Bioterrorism preparedness plan expected this summer

Top administration officials intend to announce in June or July a comprehensive plan for defending the nation against biological warfare.

Top administration officials intend to announce in June or July a comprehensive plan for defending the nation against biological warfare. Senior officials are hoping that by then they can offer enough details to reassure citizens and to guide lower-level officials, said Anna Johnson-Winegar, deputy assistant secretary of Defense for chemical and biological defense.

The plan, she said, is to include details on the availability of gas masks, the process for quarantining attack areas, the creation of a "national vaccine strategy," and an office to oversee the development of disease-fighting vaccines. One reason the details of the bio-war plan matter, according to Johnson-Winegar, is that they will help "reassure the public that we know what to do." She added that the prospect of quarantines--which would be intended to restrict fleeing people from spreading a deadly disease--is "scary to a lot of people."

The plan will be announced by Condoleezza Rice, the national security adviser, and Tom Ridge, the director of the Office of Homeland Security, Johnson-Winegar said. President Bush, she added, may also approve new national security directives to bolster the defense effort.

"We will be releasing a national strategy this summer," said Illa Brown, a spokeswoman for the Office of Homeland Security. Brown declined to detail the plan.

All of this is good news for Carl Feldbaum, the president of the Biotechnology Industry Organization, which includes many companies and universities that would like to participate in the government-funded programs. But the industry can't move ahead unless there is a published bio-defense strategy, Feldbaum said. So far, the strategy "is not written in concrete, which is what it takes to convince outside investors" to fund initiatives.
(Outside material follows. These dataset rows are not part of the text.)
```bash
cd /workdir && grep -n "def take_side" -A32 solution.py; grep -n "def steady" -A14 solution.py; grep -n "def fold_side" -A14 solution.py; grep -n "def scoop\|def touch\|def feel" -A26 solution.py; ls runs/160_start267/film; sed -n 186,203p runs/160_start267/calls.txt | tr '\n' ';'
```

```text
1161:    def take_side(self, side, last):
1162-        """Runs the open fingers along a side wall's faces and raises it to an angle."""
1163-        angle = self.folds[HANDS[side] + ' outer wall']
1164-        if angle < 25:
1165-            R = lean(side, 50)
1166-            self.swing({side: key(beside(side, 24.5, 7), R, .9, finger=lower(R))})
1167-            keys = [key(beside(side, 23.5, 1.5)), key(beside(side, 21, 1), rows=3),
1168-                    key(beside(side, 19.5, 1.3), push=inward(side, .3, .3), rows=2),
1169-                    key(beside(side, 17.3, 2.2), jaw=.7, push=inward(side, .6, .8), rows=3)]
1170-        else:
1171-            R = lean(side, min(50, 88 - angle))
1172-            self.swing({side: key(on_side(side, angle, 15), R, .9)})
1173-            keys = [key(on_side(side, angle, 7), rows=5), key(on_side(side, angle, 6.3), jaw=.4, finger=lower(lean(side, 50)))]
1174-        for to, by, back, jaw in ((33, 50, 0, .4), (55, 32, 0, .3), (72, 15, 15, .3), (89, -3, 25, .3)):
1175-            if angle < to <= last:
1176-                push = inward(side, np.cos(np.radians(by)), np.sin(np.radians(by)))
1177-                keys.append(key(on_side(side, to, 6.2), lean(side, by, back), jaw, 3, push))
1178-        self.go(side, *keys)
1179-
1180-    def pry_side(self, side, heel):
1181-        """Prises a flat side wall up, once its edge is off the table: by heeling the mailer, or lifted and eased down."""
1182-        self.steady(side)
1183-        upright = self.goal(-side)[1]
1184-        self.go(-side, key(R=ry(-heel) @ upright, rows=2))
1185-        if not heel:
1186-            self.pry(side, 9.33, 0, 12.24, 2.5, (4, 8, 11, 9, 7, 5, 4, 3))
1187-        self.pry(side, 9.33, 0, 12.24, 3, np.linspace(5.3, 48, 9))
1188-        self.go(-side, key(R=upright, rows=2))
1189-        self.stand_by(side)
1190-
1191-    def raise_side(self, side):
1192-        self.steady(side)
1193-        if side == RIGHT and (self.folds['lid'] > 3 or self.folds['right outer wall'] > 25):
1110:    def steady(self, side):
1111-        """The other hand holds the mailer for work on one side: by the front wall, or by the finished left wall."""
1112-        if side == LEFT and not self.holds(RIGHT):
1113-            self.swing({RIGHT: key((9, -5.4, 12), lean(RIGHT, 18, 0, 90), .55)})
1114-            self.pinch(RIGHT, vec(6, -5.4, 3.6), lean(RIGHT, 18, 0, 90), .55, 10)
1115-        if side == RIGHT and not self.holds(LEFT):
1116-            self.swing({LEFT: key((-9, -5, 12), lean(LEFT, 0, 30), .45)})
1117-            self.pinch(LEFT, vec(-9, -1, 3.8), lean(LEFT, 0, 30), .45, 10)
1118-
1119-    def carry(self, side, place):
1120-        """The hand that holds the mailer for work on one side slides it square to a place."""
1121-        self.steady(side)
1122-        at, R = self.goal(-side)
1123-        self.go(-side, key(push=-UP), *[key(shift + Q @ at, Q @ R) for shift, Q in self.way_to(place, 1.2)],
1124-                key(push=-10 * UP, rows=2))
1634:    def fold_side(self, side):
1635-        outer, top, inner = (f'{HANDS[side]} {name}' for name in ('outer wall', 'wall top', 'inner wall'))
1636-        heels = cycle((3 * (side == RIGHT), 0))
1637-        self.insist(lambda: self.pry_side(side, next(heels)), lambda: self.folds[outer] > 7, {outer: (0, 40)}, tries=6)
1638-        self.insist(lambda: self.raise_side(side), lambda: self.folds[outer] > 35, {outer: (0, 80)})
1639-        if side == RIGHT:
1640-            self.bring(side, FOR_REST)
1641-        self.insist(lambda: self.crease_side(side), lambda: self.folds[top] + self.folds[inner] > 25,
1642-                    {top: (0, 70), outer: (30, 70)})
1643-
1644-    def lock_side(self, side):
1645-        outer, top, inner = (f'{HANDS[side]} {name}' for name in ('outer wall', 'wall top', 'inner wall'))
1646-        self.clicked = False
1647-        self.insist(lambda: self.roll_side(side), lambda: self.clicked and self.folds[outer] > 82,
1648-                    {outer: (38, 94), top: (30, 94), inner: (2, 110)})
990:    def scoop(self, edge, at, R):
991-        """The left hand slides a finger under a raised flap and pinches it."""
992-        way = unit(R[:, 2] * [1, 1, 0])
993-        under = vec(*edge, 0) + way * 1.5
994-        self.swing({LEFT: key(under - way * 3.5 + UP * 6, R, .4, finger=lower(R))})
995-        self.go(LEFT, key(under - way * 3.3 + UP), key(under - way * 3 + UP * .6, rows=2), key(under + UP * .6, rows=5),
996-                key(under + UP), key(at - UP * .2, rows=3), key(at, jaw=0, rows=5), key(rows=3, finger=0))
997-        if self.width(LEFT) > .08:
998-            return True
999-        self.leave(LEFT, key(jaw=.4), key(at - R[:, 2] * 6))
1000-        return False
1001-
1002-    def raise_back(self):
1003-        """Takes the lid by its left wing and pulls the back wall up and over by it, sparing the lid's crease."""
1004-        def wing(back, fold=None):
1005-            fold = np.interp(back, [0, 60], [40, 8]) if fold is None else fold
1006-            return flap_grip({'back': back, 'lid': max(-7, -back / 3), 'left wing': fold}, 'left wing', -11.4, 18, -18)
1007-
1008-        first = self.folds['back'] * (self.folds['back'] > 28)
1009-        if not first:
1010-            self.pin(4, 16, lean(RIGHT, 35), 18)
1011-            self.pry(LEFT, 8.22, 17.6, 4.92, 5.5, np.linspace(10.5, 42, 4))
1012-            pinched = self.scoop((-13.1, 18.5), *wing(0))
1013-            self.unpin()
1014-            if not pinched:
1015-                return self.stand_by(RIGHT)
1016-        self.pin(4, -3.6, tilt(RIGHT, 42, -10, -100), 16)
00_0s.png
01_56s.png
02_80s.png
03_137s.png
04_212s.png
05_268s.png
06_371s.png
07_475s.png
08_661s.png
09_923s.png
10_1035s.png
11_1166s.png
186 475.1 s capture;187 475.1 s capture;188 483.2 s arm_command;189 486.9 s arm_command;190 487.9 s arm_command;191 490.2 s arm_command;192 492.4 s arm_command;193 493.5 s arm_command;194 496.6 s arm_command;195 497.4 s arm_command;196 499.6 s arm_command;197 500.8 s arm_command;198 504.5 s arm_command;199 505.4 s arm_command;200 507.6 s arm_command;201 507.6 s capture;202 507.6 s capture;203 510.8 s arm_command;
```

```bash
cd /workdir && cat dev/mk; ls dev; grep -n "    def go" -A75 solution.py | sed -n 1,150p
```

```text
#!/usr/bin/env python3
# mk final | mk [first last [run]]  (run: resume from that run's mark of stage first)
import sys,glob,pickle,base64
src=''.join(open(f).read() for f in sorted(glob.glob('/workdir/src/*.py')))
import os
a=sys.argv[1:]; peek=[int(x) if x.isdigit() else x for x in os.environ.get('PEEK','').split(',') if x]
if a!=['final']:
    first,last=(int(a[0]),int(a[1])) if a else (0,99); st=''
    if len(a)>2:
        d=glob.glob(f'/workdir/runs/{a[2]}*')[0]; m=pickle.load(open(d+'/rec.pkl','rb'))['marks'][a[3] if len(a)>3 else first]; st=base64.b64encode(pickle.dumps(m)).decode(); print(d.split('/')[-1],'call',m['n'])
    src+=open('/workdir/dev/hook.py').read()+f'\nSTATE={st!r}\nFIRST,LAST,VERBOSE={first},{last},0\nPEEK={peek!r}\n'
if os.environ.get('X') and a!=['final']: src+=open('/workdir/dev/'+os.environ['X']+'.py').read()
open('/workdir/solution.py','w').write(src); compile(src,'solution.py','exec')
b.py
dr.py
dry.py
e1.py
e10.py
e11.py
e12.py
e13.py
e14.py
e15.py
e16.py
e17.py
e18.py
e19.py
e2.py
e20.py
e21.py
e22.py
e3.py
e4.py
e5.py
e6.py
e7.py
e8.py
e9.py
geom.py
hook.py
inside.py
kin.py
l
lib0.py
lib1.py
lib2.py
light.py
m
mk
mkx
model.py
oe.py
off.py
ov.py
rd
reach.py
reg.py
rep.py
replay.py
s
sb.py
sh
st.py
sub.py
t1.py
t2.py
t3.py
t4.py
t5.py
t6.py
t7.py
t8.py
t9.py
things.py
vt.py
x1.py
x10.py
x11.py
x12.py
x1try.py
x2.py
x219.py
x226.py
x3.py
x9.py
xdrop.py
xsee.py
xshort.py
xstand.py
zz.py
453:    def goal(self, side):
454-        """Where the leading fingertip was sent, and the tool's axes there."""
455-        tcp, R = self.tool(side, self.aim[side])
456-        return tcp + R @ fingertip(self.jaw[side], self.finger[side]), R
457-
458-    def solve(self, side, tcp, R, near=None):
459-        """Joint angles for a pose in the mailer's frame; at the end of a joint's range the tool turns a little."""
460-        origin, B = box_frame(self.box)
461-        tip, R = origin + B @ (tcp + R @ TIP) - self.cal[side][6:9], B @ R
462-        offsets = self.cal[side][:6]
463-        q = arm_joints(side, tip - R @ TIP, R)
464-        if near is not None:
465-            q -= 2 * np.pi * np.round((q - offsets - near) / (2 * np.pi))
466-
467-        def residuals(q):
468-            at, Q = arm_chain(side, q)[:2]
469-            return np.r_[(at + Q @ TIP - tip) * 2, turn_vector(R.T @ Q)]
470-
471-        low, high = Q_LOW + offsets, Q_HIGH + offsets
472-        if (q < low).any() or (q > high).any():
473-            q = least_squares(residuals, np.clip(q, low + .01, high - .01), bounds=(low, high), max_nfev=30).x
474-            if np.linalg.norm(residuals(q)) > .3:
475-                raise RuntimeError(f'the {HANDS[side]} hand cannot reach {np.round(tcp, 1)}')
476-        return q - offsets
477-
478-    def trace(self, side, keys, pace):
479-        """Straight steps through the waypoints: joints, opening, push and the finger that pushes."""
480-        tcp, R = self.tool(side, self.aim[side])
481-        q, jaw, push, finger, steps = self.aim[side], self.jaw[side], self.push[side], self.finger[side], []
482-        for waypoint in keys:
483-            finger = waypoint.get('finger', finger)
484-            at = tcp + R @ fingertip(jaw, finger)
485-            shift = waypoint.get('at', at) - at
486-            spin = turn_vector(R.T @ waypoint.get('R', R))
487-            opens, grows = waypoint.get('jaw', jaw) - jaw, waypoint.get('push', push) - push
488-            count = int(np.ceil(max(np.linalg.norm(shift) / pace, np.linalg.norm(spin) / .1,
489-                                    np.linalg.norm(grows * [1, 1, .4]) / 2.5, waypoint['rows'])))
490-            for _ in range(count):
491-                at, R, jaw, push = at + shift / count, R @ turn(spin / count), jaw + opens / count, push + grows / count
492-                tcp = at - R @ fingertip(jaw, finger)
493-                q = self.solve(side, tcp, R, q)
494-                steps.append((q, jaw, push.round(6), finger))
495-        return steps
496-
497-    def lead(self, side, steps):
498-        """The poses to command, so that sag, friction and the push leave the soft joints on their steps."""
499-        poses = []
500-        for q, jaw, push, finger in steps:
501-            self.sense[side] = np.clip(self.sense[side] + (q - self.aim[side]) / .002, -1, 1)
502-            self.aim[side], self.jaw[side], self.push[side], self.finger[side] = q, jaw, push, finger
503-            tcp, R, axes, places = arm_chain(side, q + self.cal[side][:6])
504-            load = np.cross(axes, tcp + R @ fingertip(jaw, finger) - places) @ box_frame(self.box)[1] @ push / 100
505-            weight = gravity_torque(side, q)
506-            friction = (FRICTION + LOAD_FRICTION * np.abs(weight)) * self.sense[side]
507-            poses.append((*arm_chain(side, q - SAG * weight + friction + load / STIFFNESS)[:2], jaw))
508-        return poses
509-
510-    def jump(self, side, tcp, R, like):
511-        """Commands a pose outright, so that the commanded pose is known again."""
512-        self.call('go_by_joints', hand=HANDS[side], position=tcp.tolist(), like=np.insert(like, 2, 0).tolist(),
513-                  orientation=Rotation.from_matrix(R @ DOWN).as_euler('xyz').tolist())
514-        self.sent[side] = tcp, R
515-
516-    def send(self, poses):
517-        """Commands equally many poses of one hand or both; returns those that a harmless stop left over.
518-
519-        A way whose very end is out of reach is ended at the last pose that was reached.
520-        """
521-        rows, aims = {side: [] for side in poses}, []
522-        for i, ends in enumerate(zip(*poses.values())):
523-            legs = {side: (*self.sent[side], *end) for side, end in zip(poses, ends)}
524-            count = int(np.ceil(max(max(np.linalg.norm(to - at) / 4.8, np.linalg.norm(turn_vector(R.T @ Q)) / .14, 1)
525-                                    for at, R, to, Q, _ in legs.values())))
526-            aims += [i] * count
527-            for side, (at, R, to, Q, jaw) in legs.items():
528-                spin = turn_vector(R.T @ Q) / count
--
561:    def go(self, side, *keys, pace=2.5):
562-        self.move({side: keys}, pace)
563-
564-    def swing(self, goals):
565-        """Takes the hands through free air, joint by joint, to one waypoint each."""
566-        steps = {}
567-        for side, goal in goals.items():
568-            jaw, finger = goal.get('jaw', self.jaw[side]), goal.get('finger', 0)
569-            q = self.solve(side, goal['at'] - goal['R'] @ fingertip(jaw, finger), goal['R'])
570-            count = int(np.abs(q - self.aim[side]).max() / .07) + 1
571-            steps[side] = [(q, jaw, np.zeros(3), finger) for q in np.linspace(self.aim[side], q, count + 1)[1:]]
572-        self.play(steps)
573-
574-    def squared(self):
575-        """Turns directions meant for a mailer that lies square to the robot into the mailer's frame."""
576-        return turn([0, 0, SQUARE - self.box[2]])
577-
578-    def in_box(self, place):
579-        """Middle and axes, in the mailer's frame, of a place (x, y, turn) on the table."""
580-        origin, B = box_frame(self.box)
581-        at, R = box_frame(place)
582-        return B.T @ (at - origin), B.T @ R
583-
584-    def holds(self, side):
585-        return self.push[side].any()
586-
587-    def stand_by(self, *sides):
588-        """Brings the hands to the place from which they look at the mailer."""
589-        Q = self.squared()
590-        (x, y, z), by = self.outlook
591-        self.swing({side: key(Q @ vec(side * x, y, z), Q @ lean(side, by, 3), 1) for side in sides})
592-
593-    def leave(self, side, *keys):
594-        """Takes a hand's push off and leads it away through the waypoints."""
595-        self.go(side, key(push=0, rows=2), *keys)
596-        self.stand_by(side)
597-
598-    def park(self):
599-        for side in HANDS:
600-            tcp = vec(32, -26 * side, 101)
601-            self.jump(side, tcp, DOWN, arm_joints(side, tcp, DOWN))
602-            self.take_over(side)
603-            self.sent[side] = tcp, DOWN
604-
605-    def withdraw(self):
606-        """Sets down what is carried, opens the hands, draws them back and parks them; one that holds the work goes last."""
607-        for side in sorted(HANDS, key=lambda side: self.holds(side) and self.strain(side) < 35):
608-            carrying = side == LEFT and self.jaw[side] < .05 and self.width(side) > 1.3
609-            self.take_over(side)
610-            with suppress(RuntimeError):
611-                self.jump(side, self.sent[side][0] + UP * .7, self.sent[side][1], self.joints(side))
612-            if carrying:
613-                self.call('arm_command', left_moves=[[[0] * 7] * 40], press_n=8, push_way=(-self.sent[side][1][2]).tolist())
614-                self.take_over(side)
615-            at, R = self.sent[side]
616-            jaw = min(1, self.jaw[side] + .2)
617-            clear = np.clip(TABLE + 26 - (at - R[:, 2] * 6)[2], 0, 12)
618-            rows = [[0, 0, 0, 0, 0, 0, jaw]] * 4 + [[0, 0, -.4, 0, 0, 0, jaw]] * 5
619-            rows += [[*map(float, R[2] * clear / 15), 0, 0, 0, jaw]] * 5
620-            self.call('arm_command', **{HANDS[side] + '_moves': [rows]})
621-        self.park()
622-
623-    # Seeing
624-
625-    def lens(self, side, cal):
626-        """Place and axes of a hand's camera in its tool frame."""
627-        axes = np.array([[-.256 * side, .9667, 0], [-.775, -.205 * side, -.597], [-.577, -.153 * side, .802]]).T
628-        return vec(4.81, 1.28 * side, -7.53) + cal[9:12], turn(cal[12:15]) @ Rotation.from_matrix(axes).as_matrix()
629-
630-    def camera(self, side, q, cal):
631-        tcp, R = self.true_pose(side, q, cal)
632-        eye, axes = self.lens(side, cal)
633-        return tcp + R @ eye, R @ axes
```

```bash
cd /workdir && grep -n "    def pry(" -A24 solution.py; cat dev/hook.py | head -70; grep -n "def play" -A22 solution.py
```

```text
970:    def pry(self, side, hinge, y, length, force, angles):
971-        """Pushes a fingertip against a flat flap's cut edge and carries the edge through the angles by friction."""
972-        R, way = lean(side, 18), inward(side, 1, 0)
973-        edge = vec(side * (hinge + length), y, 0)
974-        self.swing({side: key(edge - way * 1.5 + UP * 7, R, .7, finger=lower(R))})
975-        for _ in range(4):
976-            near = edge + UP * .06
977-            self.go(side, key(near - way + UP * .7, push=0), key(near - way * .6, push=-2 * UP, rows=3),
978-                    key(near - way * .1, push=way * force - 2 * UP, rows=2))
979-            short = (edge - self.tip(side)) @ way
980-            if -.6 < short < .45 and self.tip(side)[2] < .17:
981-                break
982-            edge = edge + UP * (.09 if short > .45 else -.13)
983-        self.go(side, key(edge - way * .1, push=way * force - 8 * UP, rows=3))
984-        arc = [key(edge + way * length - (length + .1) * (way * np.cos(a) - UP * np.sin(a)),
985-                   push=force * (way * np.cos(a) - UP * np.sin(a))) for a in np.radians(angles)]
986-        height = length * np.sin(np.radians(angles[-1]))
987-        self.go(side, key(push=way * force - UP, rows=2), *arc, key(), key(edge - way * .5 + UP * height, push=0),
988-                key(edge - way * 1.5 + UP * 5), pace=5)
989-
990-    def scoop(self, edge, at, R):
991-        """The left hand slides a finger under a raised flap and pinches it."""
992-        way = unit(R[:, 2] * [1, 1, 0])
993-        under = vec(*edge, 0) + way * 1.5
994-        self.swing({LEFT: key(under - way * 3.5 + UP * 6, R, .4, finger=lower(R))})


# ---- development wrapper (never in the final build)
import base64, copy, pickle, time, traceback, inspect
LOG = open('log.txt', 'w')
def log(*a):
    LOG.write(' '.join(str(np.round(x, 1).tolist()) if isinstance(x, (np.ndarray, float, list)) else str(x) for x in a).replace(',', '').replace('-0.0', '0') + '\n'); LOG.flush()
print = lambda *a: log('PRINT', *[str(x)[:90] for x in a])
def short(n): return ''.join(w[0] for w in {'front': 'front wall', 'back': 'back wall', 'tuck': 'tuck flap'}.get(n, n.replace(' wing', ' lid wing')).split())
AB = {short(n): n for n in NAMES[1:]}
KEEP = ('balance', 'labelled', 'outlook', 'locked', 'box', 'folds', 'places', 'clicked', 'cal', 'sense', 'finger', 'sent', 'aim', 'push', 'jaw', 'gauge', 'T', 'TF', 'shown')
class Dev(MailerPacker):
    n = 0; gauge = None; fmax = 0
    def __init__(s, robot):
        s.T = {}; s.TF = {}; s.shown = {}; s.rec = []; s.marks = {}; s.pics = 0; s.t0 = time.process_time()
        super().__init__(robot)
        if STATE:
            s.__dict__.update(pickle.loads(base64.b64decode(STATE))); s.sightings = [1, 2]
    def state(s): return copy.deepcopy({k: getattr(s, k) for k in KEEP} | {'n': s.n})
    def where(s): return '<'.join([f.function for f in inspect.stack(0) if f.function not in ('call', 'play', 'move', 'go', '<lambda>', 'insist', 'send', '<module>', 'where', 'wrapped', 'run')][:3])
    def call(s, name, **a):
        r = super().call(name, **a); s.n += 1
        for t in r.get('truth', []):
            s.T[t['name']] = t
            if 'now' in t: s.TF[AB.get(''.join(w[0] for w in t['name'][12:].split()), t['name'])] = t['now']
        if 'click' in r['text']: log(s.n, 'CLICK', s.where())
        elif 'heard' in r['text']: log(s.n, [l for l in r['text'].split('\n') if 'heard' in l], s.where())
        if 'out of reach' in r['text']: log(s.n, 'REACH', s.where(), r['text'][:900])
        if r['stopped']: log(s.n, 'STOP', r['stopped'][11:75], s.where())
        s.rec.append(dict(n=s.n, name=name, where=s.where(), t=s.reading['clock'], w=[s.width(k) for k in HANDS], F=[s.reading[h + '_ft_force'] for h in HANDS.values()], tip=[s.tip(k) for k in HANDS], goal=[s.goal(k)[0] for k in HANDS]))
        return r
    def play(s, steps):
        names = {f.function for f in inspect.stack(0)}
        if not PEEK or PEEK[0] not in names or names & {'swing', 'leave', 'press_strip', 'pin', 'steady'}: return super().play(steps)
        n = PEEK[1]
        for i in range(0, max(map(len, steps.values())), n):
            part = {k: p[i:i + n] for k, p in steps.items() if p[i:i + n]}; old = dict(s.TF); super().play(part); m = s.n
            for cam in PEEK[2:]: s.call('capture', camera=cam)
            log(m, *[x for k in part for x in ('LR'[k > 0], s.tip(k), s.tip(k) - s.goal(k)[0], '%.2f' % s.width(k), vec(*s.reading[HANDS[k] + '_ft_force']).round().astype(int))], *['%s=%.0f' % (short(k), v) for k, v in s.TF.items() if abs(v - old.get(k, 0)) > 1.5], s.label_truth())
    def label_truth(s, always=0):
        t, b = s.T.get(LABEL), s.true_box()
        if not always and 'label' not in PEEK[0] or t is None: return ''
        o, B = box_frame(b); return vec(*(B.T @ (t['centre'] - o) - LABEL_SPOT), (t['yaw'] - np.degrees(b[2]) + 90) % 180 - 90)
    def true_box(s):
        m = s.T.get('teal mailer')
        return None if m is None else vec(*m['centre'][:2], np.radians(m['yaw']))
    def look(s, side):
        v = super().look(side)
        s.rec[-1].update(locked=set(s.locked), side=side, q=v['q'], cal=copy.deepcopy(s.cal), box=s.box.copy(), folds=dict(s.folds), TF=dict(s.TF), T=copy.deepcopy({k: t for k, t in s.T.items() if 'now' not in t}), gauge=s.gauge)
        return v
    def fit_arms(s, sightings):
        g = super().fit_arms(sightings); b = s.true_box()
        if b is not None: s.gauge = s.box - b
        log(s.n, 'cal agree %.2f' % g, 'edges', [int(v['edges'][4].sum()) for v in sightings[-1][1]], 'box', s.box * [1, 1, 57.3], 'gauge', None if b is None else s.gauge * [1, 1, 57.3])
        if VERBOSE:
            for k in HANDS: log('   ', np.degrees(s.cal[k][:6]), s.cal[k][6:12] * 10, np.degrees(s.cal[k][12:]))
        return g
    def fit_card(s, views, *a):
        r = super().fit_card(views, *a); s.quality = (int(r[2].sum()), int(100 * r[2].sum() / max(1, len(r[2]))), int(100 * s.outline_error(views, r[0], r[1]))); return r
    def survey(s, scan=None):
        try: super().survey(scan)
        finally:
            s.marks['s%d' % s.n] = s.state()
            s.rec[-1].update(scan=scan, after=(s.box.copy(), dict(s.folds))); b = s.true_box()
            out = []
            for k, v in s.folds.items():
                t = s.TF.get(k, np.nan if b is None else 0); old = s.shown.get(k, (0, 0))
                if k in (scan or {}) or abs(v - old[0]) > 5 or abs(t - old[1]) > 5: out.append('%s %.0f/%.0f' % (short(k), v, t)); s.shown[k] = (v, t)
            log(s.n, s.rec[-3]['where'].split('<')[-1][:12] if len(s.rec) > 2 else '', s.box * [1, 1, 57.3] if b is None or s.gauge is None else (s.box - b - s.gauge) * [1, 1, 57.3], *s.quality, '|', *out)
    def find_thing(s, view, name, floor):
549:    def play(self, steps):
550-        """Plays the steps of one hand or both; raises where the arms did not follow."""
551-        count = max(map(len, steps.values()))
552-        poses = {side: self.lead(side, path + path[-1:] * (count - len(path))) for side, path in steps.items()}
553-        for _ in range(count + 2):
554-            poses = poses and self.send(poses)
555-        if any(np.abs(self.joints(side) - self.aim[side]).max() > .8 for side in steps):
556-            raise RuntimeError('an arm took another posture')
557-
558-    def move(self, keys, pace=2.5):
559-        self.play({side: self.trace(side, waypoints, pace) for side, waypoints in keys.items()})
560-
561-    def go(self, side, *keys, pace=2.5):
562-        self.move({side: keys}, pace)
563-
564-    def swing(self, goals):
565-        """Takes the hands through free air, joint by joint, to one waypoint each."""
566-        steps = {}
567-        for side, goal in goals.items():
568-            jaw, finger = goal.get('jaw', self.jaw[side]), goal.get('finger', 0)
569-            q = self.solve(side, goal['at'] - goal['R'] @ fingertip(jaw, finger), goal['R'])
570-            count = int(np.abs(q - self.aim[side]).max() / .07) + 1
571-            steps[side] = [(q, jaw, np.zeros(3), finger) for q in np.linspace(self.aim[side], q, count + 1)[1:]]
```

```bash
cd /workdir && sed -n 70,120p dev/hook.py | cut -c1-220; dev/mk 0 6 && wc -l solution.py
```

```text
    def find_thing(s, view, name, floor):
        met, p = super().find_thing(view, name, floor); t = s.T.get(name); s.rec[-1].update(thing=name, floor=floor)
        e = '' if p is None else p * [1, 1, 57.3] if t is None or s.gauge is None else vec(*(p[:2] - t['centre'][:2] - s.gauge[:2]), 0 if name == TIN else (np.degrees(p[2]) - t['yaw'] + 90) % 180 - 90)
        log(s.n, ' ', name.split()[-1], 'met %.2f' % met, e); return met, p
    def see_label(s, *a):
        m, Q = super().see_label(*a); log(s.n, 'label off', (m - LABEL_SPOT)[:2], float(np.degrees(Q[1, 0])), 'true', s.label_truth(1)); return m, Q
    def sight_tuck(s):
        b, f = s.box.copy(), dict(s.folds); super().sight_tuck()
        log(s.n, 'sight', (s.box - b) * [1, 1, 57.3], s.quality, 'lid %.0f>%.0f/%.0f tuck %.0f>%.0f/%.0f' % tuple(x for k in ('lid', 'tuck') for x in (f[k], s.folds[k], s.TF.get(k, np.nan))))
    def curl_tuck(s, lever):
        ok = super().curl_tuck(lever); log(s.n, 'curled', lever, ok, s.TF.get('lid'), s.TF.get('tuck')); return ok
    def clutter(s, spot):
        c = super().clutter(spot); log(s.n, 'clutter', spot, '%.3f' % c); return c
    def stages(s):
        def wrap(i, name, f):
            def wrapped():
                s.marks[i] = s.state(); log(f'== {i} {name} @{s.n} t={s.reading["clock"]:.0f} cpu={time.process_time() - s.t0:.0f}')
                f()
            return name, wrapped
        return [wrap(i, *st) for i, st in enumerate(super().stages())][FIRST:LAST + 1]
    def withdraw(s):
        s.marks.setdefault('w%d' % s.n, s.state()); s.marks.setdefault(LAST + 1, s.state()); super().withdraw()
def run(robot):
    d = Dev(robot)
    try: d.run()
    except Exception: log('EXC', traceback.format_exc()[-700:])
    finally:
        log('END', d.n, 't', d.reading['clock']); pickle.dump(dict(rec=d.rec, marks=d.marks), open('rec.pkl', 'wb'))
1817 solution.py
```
Feldbaum met with Ridge in late April to discuss how the members of his organization might contribute to the new defense efforts, and to seek regulatory changes that might speed deployment of vaccines and other therapies to be used against biological weapons. "It was an excellent meeting.... [Ridge] fully understands the need for the Food and Drug Administration to be on board in terms of fast-tracking vaccines and therapeutics for our troops [and seeing that they] will be available for the rest of us as well," Feldbaum said.

On April 30, roughly 360 biotech-industry executives--almost twice as many as had been expected--congregated at a hotel in Arlington, Va., to hear Pentagon officials describe current plans for bio-war defense programs. The increased attention to biological threats comes in the wake of the anthrax attacks in October, which in addition to killing five people caused more than $1 billion in damages, according to Ken Alibek, president of Advanced Biosystems. Alibek developed bio-war weapons for the former Soviet Union.

Since the anthrax attacks, senior administration officials, including Ridge and Health and Human Services Secretary Tommy G. Thompson, have prodded state and local governments to prepare response plans for biological attacks. Thompson, in January, authorized $1.1 billion for state governments, set up a national center to track attacks, approved production of an anthrax vaccine, and asked for $4.3 billion in the fiscal 2003 budget for biological defense programs. The Pentagon is also pushing ahead with plans, which include procuring up to 900 devices for identifying lethal biological attack agents.

The new national strategy should appear soon, Feldbaum said, although some elements "will be very sensitive and classified." For example, he said, the details of some contracts for developing countermeasures against certain diseases may be kept secret.